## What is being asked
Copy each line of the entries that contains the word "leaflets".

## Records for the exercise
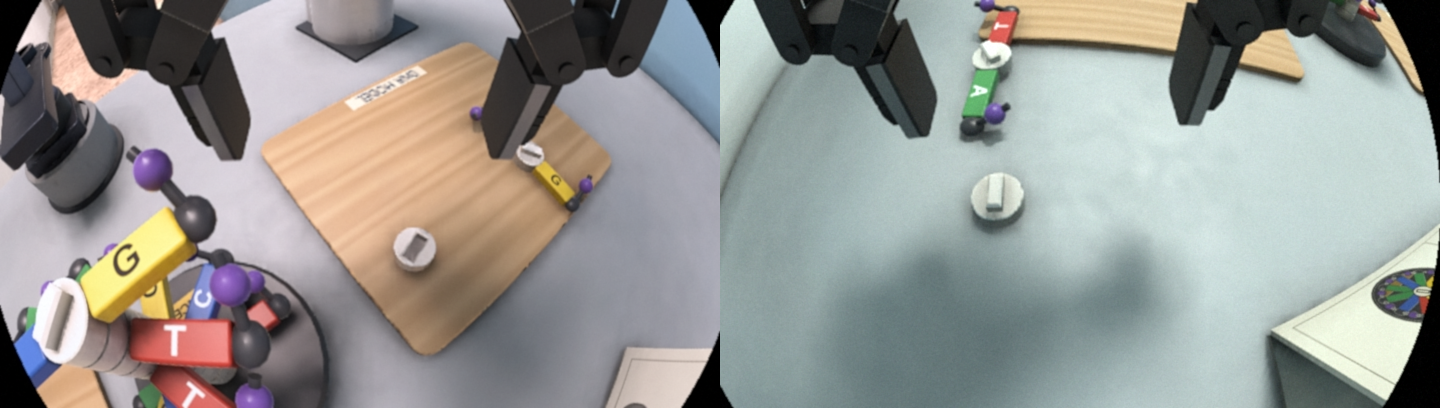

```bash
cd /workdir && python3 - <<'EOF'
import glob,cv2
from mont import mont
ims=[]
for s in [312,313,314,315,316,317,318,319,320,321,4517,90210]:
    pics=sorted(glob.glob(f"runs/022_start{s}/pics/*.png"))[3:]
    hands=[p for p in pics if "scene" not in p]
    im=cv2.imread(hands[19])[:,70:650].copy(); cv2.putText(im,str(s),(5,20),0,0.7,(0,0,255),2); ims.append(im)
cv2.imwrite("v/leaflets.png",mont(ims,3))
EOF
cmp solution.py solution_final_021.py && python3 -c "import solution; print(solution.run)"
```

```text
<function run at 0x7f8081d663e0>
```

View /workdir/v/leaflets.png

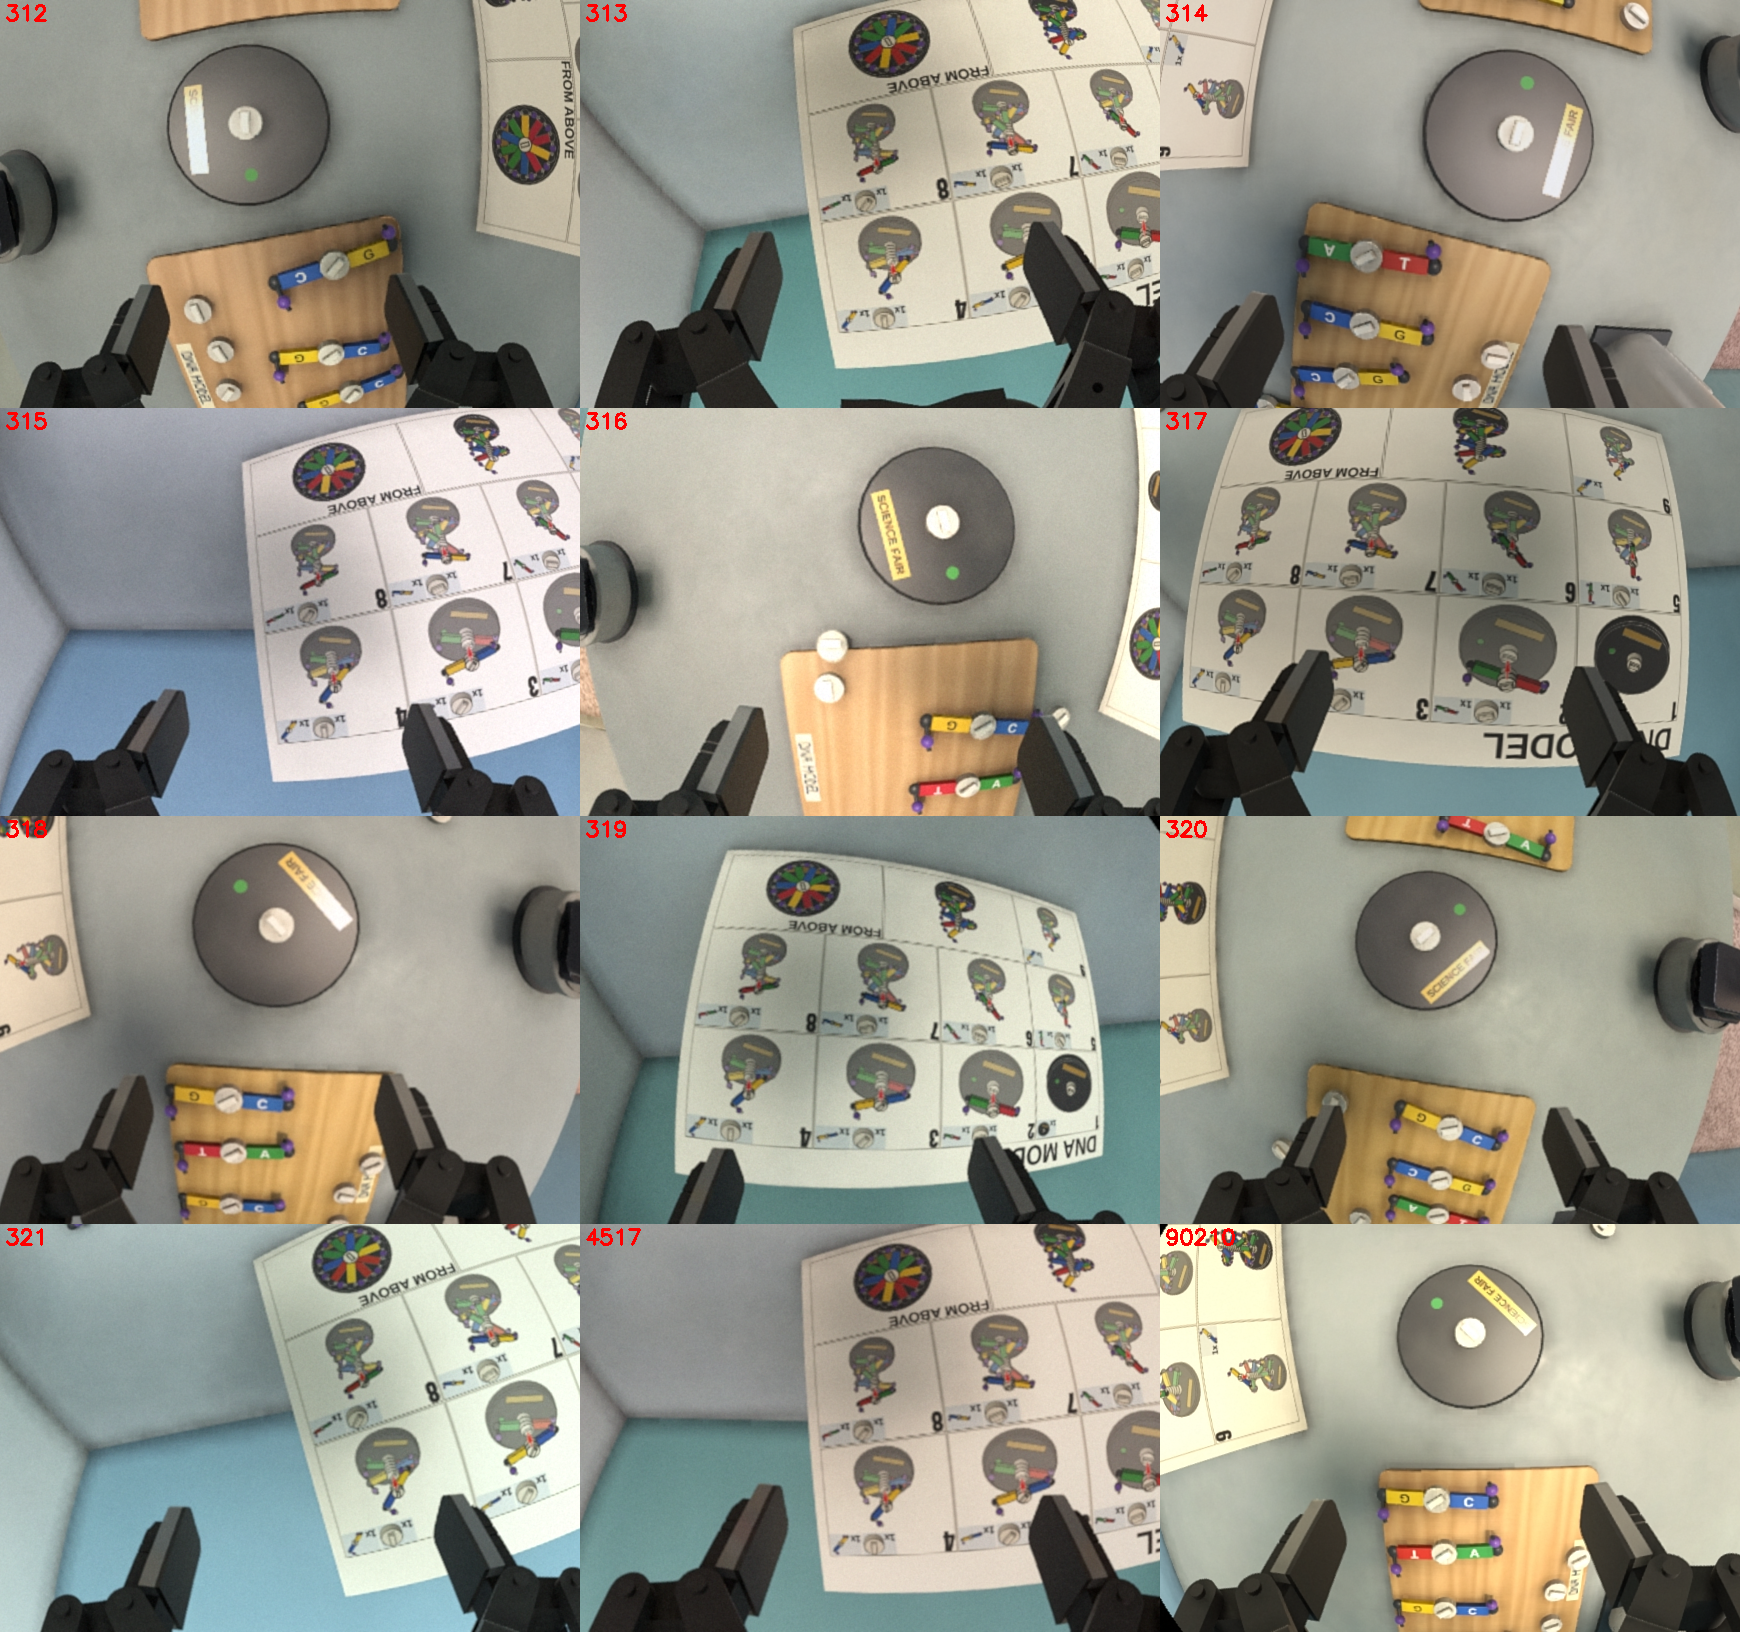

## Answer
cv2.imwrite("v/leaflets.png",mont(ims,3))
View /workdir/v/leaflets.png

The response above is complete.